Thank you to everyone who joined us at Upstream Live in Boston last week! This was a first for us at Tidelift: we brought together a corporate customer (John Mark Walker, from Fannie Mae), a paid maintainer (Jordan Harband, maintainer of over 500 JavaScript projects), and Tidelift co-founder and CEO, Donald Fischer, to discuss an area of opportunity in software development, live and in person. It was a first chance for our Boston community to meet the humans making open source better for everyone!
We congregated at the CIC in Kendall Square, the shared office space used by Tidelift, and had a great conversation with the folks in the room about how proactive work with open source maintainers to make their projects healthier and more secure has both changed the vulnerability management landscape for Tidelift customers and improved project outcomes for those maintainers themselves!
For those who missed it, here’s a quick recap of the conversation:
- Patch management needs an update: the number of reported vulnerabilities is rising, but many are not actively exploited, leading to questions about the effectiveness of clearing CVEs as a means of reducing actual risk or simply complying with the requirement to eliminate all CVEs.

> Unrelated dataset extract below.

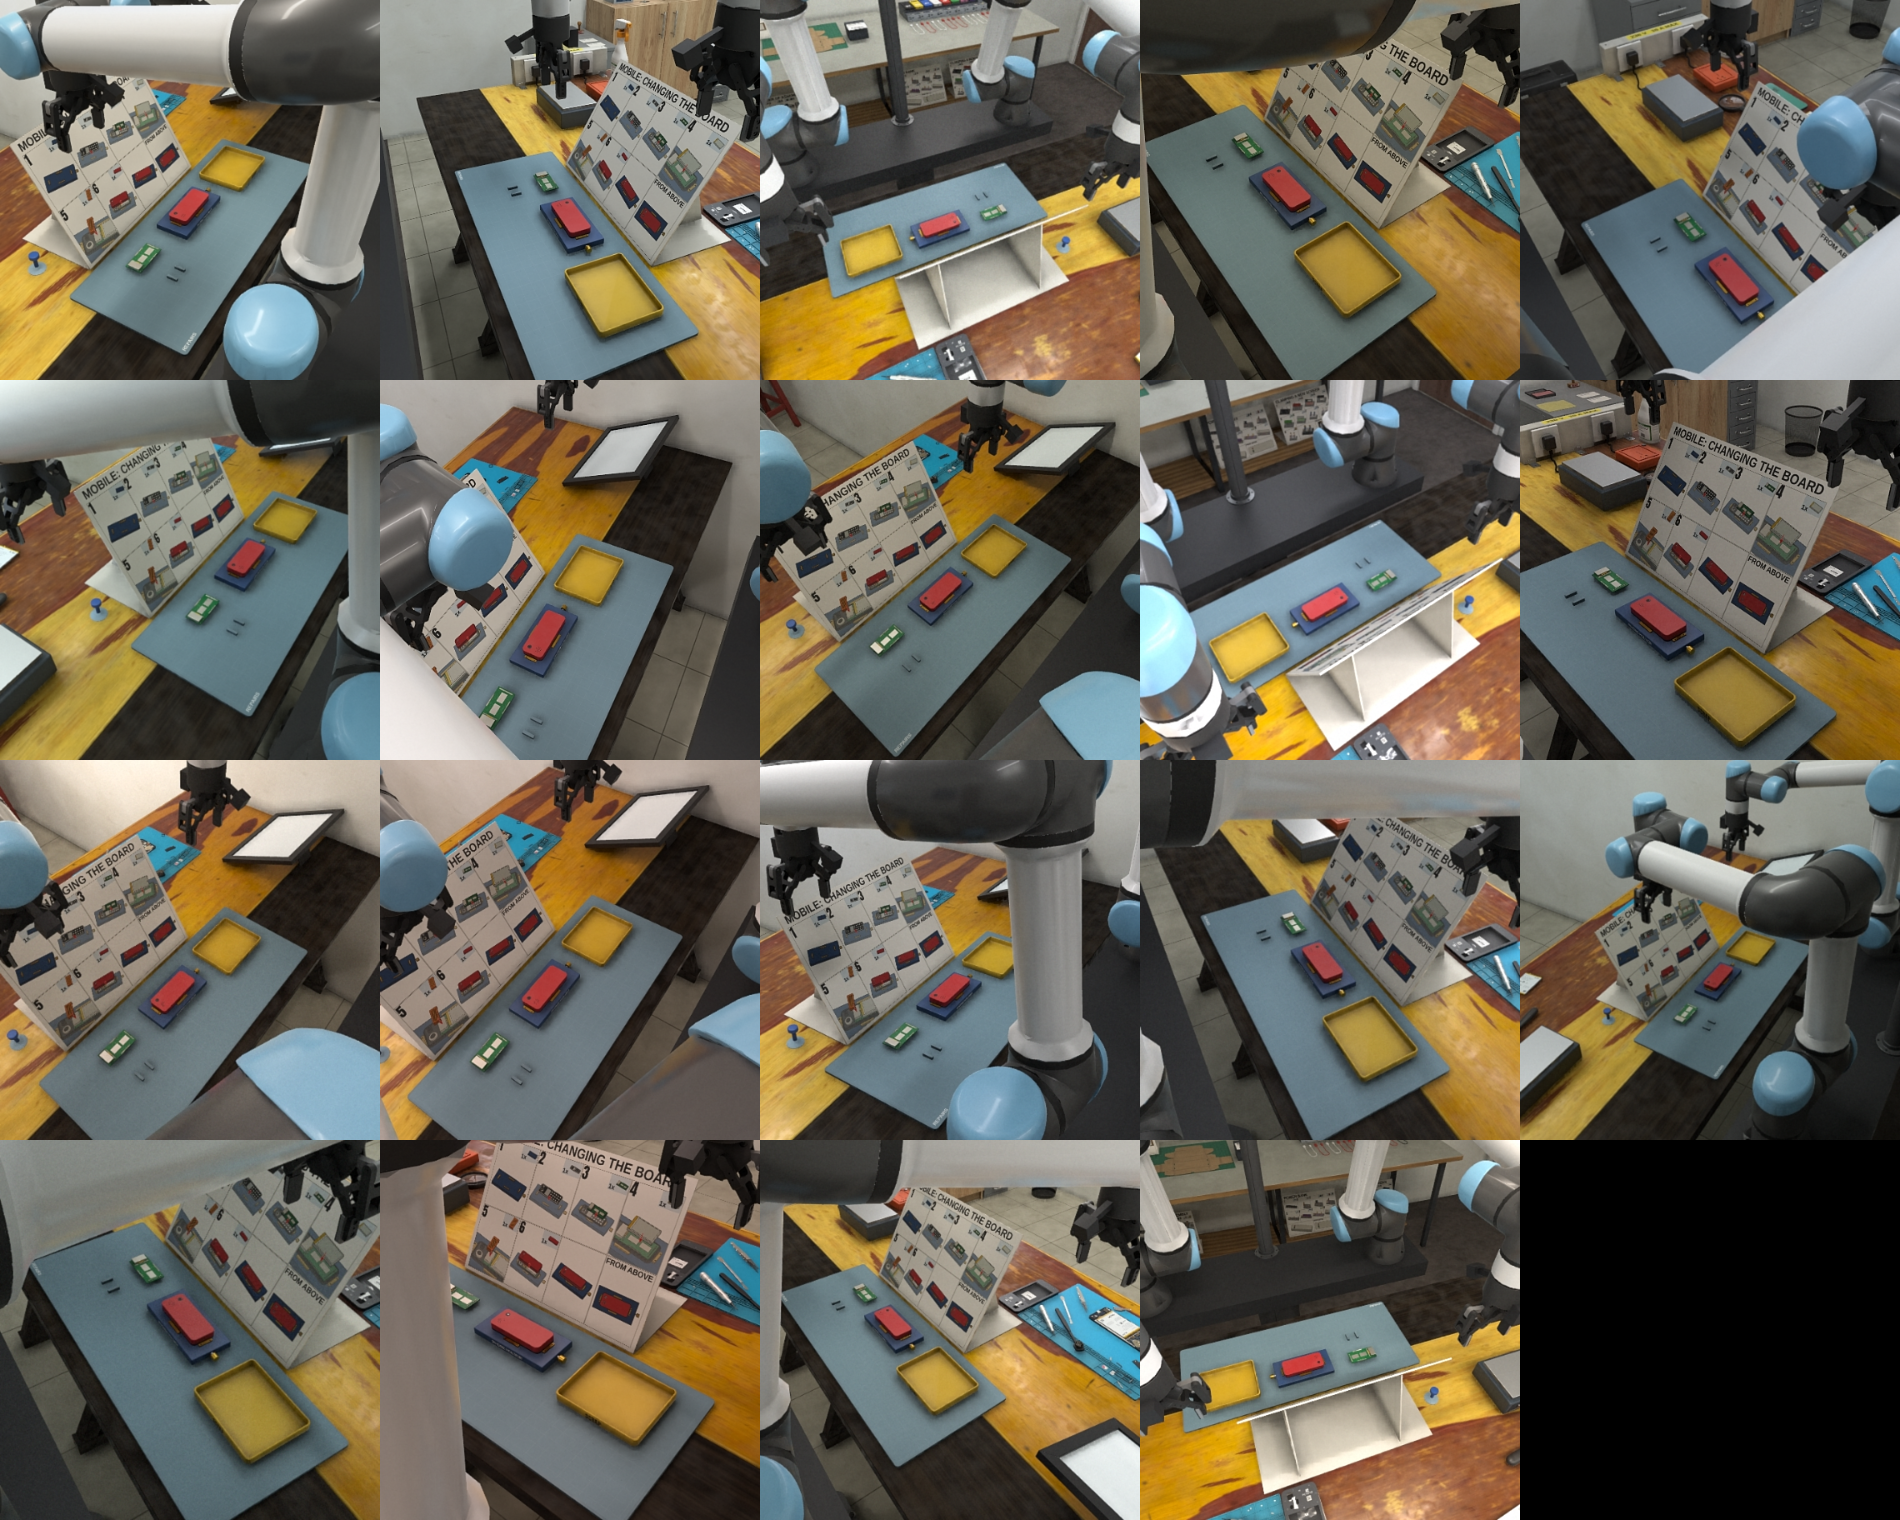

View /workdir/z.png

The existing CVE system is criticized for being inadequate, lacking context, and failing to facilitate meaningful communication between security researchers and maintainers.
- Current remediation methods are inefficient: participants noted that development teams struggle with contextually relevant prioritization, and often spend significant time addressing low-risk vulnerabilities, diverting resources from more critical security work.
- Incentives and motivations are worth exploring: our discussion revealed that current incentives in the security industry often lead to a focus on symptom management rather than solving underlying issues, creating perverse incentives for vulnerability reporting, like setting a “zero vulnerability” compliance goal that may not be the most effective way to improve security outcomes.
- What community engagement looks like: panelists and audience participants noted that engaging with open source maintainers is crucial, as many vulnerabilities remain unaddressed due to a lack of communication and resources for maintainers.
- We need to recognize developers: developers contributing to security efforts often lack recognition, leading to disengagement from "secure by design" practices.
- Government initiatives are on the rise: discussion included the potential of government-led initiatives, like CISA's "Secure by Design," to improve software security standards and hold vendors accountable for vulnerabilities.
- Adding context to risk assessment: emphasizing context as an important first step in mitigation or remediation, participants suggested integrating information from various sources to create a more comprehensive understanding of software risks.
- Recognizing the human element in security: there was acknowledgment from all participants that human factors play a significant role in security risks, suggesting that organizations should consider the human aspects of vulnerability management alongside technical solutions.
Customers use the Tidelift Subscription to retain government certifications, to navigate through and satisfy software audits, and to protect their applications. Maintainers use their income and the frameworks from Tidelift to focus their security work on what matters. We look forward to more conversations with more of you in other cities!